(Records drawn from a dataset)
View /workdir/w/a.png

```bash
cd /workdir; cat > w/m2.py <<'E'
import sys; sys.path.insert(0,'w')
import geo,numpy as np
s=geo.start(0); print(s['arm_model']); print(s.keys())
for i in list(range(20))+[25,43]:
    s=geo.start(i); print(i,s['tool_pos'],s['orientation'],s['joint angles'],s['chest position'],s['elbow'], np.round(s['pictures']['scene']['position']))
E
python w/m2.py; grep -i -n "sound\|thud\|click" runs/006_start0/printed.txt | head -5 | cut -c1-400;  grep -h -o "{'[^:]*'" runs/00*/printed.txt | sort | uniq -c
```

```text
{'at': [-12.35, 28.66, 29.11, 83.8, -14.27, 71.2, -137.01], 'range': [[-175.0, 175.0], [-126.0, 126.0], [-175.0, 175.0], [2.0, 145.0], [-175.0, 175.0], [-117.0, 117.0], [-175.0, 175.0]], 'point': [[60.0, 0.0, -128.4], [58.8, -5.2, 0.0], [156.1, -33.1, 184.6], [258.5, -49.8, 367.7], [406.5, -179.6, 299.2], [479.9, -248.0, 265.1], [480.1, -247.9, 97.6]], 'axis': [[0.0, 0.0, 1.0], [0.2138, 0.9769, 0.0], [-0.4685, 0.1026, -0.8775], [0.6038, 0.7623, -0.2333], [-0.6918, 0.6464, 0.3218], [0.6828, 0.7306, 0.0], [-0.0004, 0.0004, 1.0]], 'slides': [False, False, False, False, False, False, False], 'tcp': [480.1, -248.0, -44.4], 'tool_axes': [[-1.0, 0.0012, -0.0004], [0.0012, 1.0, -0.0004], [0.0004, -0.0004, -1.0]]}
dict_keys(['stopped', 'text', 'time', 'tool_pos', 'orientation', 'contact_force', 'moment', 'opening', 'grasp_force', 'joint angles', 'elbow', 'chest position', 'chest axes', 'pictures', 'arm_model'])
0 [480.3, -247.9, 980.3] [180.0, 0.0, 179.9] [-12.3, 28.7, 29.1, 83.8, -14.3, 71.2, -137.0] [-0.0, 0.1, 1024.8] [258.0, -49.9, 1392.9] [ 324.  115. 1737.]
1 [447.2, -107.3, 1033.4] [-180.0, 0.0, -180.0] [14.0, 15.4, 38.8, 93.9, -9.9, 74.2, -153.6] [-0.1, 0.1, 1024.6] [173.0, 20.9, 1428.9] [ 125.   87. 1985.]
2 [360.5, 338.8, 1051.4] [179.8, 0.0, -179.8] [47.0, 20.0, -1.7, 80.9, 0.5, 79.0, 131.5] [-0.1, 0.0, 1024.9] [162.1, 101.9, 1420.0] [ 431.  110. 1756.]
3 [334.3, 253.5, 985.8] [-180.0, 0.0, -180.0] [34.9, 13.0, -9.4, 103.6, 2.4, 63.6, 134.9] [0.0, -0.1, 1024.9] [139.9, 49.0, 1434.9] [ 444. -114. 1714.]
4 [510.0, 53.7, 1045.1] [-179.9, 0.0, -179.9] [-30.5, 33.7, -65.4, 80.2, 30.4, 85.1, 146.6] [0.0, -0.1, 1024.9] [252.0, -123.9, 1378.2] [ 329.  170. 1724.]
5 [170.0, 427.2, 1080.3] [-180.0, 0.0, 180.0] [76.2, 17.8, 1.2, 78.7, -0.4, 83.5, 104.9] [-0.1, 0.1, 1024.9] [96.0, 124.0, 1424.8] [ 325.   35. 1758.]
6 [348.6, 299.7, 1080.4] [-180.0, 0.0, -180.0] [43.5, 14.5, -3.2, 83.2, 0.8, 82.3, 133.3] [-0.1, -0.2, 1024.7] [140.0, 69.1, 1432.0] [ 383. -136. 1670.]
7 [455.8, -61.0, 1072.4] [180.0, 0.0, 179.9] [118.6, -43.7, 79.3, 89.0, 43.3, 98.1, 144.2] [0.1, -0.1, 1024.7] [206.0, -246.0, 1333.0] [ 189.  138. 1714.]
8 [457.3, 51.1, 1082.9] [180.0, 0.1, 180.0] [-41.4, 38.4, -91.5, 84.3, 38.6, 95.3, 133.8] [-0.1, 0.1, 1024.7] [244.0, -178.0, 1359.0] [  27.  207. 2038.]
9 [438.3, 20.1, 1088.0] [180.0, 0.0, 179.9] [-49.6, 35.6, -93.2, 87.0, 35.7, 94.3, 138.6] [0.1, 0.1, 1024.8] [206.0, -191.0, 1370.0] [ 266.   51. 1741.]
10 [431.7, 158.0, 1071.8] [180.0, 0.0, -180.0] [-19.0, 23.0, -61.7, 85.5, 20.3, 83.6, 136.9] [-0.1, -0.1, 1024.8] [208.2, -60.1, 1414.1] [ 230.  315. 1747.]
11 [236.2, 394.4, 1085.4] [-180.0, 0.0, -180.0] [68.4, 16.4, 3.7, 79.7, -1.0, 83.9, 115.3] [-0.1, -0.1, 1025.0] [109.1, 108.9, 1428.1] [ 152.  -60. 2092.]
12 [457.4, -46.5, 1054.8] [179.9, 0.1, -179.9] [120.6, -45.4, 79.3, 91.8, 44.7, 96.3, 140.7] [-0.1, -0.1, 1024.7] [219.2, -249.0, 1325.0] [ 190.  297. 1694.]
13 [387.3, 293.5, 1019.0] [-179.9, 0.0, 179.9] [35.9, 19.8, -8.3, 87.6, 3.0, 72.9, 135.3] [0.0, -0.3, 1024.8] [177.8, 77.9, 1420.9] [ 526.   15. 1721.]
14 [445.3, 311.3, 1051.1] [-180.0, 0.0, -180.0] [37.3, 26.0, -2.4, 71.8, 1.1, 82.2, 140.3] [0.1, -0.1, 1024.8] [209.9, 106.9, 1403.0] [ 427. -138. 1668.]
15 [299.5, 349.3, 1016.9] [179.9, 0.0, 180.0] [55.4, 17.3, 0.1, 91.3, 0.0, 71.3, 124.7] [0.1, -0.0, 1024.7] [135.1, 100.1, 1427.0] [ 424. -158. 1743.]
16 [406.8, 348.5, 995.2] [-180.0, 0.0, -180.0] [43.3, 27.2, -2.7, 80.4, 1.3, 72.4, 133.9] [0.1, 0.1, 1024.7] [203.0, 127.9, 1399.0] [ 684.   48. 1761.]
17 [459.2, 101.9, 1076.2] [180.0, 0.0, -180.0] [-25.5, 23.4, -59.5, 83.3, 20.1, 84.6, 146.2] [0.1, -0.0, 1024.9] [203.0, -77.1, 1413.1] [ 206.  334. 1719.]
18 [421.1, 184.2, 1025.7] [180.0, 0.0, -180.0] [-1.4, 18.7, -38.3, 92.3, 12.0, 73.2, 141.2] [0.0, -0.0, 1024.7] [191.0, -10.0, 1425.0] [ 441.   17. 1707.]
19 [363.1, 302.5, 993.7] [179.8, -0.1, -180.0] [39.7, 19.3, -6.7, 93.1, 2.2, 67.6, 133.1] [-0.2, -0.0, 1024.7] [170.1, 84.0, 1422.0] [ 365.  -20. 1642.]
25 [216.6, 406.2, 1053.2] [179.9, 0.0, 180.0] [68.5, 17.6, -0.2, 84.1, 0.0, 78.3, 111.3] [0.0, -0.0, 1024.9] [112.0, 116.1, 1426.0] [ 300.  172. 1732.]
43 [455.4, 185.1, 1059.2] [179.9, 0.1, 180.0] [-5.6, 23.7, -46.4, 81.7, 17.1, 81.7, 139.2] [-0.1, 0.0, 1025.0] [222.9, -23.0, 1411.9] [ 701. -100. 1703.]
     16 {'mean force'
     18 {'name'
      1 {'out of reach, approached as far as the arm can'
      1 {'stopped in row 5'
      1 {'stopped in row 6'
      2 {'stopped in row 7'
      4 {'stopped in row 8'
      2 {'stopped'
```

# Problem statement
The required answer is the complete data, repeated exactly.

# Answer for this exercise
View /workdir/w/a.png

```bash
cd /workdir; cat > w/m2.py <<'E'
import sys; sys.path.insert(0,'w')
import geo,numpy as np
s=geo.start(0); print(s['arm_model']); print(s.keys())
for i in list(range(20))+[25,43]:
    s=geo.start(i); print(i,s['tool_pos'],s['orientation'],s['joint angles'],s['chest position'],s['elbow'], np.round(s['pictures']['scene']['position']))
E
python w/m2.py; grep -i -n "sound\|thud\|click" runs/006_start0/printed.txt | head -5 | cut -c1-400;  grep -h -o "{'[^:]*'" runs/00*/printed.txt | sort | uniq -c
```

```text
{'at': [-12.35, 28.66, 29.11, 83.8, -14.27, 71.2, -137.01], 'range': [[-175.0, 175.0], [-126.0, 126.0], [-175.0, 175.0], [2.0, 145.0], [-175.0, 175.0], [-117.0, 117.0], [-175.0, 175.0]], 'point': [[60.0, 0.0, -128.4], [58.8, -5.2, 0.0], [156.1, -33.1, 184.6], [258.5, -49.8, 367.7], [406.5, -179.6, 299.2], [479.9, -248.0, 265.1], [480.1, -247.9, 97.6]], 'axis': [[0.0, 0.0, 1.0], [0.2138, 0.9769, 0.0], [-0.4685, 0.1026, -0.8775], [0.6038, 0.7623, -0.2333], [-0.6918, 0.6464, 0.3218], [0.6828, 0.7306, 0.0], [-0.0004, 0.0004, 1.0]], 'slides': [False, False, False, False, False, False, False], 'tcp': [480.1, -248.0, -44.4], 'tool_axes': [[-1.0, 0.0012, -0.0004], [0.0012, 1.0, -0.0004], [0.0004, -0.0004, -1.0]]}
dict_keys(['stopped', 'text', 'time', 'tool_pos', 'orientation', 'contact_force', 'moment', 'opening', 'grasp_force', 'joint angles', 'elbow', 'chest position', 'chest axes', 'pictures', 'arm_model'])
0 [480.3, -247.9, 980.3] [180.0, 0.0, 179.9] [-12.3, 28.7, 29.1, 83.8, -14.3, 71.2, -137.0] [-0.0, 0.1, 1024.8] [258.0, -49.9, 1392.9] [ 324.  115. 1737.]
1 [447.2, -107.3, 1033.4] [-180.0, 0.0, -180.0] [14.0, 15.4, 38.8, 93.9, -9.9, 74.2, -153.6] [-0.1, 0.1, 1024.6] [173.0, 20.9, 1428.9] [ 125.   87. 1985.]
2 [360.5, 338.8, 1051.4] [179.8, 0.0, -179.8] [47.0, 20.0, -1.7, 80.9, 0.5, 79.0, 131.5] [-0.1, 0.0, 1024.9] [162.1, 101.9, 1420.0] [ 431.  110. 1756.]
3 [334.3, 253.5, 985.8] [-180.0, 0.0, -180.0] [34.9, 13.0, -9.4, 103.6, 2.4, 63.6, 134.9] [0.0, -0.1, 1024.9] [139.9, 49.0, 1434.9] [ 444. -114. 1714.]
4 [510.0, 53.7, 1045.1] [-179.9, 0.0, -179.9] [-30.5, 33.7, -65.4, 80.2, 30.4, 85.1, 146.6] [0.0, -0.1, 1024.9] [252.0, -123.9, 1378.2] [ 329.  170. 1724.]
5 [170.0, 427.2, 1080.3] [-180.0, 0.0, 180.0] [76.2, 17.8, 1.2, 78.7, -0.4, 83.5, 104.9] [-0.1, 0.1, 1024.9] [96.0, 124.0, 1424.8] [ 325.   35. 1758.]
6 [348.6, 299.7, 1080.4] [-180.0, 0.0, -180.0] [43.5, 14.5, -3.2, 83.2, 0.8, 82.3, 133.3] [-0.1, -0.2, 1024.7] [140.0, 69.1, 1432.0] [ 383. -136. 1670.]
7 [455.8, -61.0, 1072.4] [180.0, 0.0, 179.9] [118.6, -43.7, 79.3, 89.0, 43.3, 98.1, 144.2] [0.1, -0.1, 1024.7] [206.0, -246.0, 1333.0] [ 189.  138. 1714.]
8 [457.3, 51.1, 1082.9] [180.0, 0.1, 180.0] [-41.4, 38.4, -91.5, 84.3, 38.6, 95.3, 133.8] [-0.1, 0.1, 1024.7] [244.0, -178.0, 1359.0] [  27.  207. 2038.]
9 [438.3, 20.1, 1088.0] [180.0, 0.0, 179.9] [-49.6, 35.6, -93.2, 87.0, 35.7, 94.3, 138.6] [0.1, 0.1, 1024.8] [206.0, -191.0, 1370.0] [ 266.   51. 1741.]
10 [431.7, 158.0, 1071.8] [180.0, 0.0, -180.0] [-19.0, 23.0, -61.7, 85.5, 20.3, 83.6, 136.9] [-0.1, -0.1, 1024.8] [208.2, -60.1, 1414.1] [ 230.  315. 1747.]
11 [236.2, 394.4, 1085.4] [-180.0, 0.0, -180.0] [68.4, 16.4, 3.7, 79.7, -1.0, 83.9, 115.3] [-0.1, -0.1, 1025.0] [109.1, 108.9, 1428.1] [ 152.  -60. 2092.]
12 [457.4, -46.5, 1054.8] [179.9, 0.1, -179.9] [120.6, -45.4, 79.3, 91.8, 44.7, 96.3, 140.7] [-0.1, -0.1, 1024.7] [219.2, -249.0, 1325.0] [ 190.  297. 1694.]
13 [387.3, 293.5, 1019.0] [-179.9, 0.0, 179.9] [35.9, 19.8, -8.3, 87.6, 3.0, 72.9, 135.3] [0.0, -0.3, 1024.8] [177.8, 77.9, 1420.9] [ 526.   15. 1721.]
14 [445.3, 311.3, 1051.1] [-180.0, 0.0, -180.0] [37.3, 26.0, -2.4, 71.8, 1.1, 82.2, 140.3] [0.1, -0.1, 1024.8] [209.9, 106.9, 1403.0] [ 427. -138. 1668.]
15 [299.5, 349.3, 1016.9] [179.9, 0.0, 180.0] [55.4, 17.3, 0.1, 91.3, 0.0, 71.3, 124.7] [0.1, -0.0, 1024.7] [135.1, 100.1, 1427.0] [ 424. -158. 1743.]
16 [406.8, 348.5, 995.2] [-180.0, 0.0, -180.0] [43.3, 27.2, -2.7, 80.4, 1.3, 72.4, 133.9] [0.1, 0.1, 1024.7] [203.0, 127.9, 1399.0] [ 684.   48. 1761.]
17 [459.2, 101.9, 1076.2] [180.0, 0.0, -180.0] [-25.5, 23.4, -59.5, 83.3, 20.1, 84.6, 146.2] [0.1, -0.0, 1024.9] [203.0, -77.1, 1413.1] [ 206.  334. 1719.]
18 [421.1, 184.2, 1025.7] [180.0, 0.0, -180.0] [-1.4, 18.7, -38.3, 92.3, 12.0, 73.2, 141.2] [0.0, -0.0, 1024.7] [191.0, -10.0, 1425.0] [ 441.   17. 1707.]
19 [363.1, 302.5, 993.7] [179.8, -0.1, -180.0] [39.7, 19.3, -6.7, 93.1, 2.2, 67.6, 133.1] [-0.2, -0.0, 1024.7] [170.1, 84.0, 1422.0] [ 365.  -20. 1642.]
25 [216.6, 406.2, 1053.2] [179.9, 0.0, 180.0] [68.5, 17.6, -0.2, 84.1, 0.0, 78.3, 111.3] [0.0, -0.0, 1024.9] [112.0, 116.1, 1426.0] [ 300.  172. 1732.]
43 [455.4, 185.1, 1059.2] [179.9, 0.1, 180.0] [-5.6, 23.7, -46.4, 81.7, 17.1, 81.7, 139.2] [-0.1, 0.0, 1025.0] [222.9, -23.0, 1411.9] [ 701. -100. 1703.]
     16 {'mean force'
     18 {'name'
      1 {'out of reach, approached as far as the arm can'
      1 {'stopped in row 5'
      1 {'stopped in row 6'
      2 {'stopped in row 7'
      4 {'stopped in row 8'
      2 {'stopped'
```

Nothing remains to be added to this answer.